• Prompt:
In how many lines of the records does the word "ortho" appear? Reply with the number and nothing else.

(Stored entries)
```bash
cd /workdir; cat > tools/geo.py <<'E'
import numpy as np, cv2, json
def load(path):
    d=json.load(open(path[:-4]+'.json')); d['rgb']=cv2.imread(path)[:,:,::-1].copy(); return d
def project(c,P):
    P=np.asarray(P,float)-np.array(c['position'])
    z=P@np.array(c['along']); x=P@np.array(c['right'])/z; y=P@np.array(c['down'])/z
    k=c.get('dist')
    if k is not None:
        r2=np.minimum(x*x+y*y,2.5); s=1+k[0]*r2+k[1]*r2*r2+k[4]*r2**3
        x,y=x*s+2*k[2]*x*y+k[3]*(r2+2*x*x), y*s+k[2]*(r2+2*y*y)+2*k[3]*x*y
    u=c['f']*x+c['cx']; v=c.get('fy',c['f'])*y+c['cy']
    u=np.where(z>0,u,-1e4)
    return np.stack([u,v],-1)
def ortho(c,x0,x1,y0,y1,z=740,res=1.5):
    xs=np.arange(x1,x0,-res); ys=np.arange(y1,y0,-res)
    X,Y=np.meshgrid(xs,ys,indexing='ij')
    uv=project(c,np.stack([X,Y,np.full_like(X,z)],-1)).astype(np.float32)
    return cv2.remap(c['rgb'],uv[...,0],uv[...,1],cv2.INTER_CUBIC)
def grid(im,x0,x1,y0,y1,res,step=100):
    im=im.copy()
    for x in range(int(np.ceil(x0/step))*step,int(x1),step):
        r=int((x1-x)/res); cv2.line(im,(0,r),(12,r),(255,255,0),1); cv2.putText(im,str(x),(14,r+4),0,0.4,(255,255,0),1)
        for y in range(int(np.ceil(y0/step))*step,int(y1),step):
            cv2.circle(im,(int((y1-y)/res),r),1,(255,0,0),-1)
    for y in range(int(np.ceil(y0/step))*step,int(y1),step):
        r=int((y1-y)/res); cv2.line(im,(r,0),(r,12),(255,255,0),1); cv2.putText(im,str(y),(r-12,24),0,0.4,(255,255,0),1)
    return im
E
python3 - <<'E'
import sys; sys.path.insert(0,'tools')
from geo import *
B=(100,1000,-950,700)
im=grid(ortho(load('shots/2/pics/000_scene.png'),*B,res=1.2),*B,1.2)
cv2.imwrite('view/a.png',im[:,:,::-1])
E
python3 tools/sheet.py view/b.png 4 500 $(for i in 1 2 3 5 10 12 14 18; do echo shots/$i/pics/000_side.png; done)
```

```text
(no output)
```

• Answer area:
2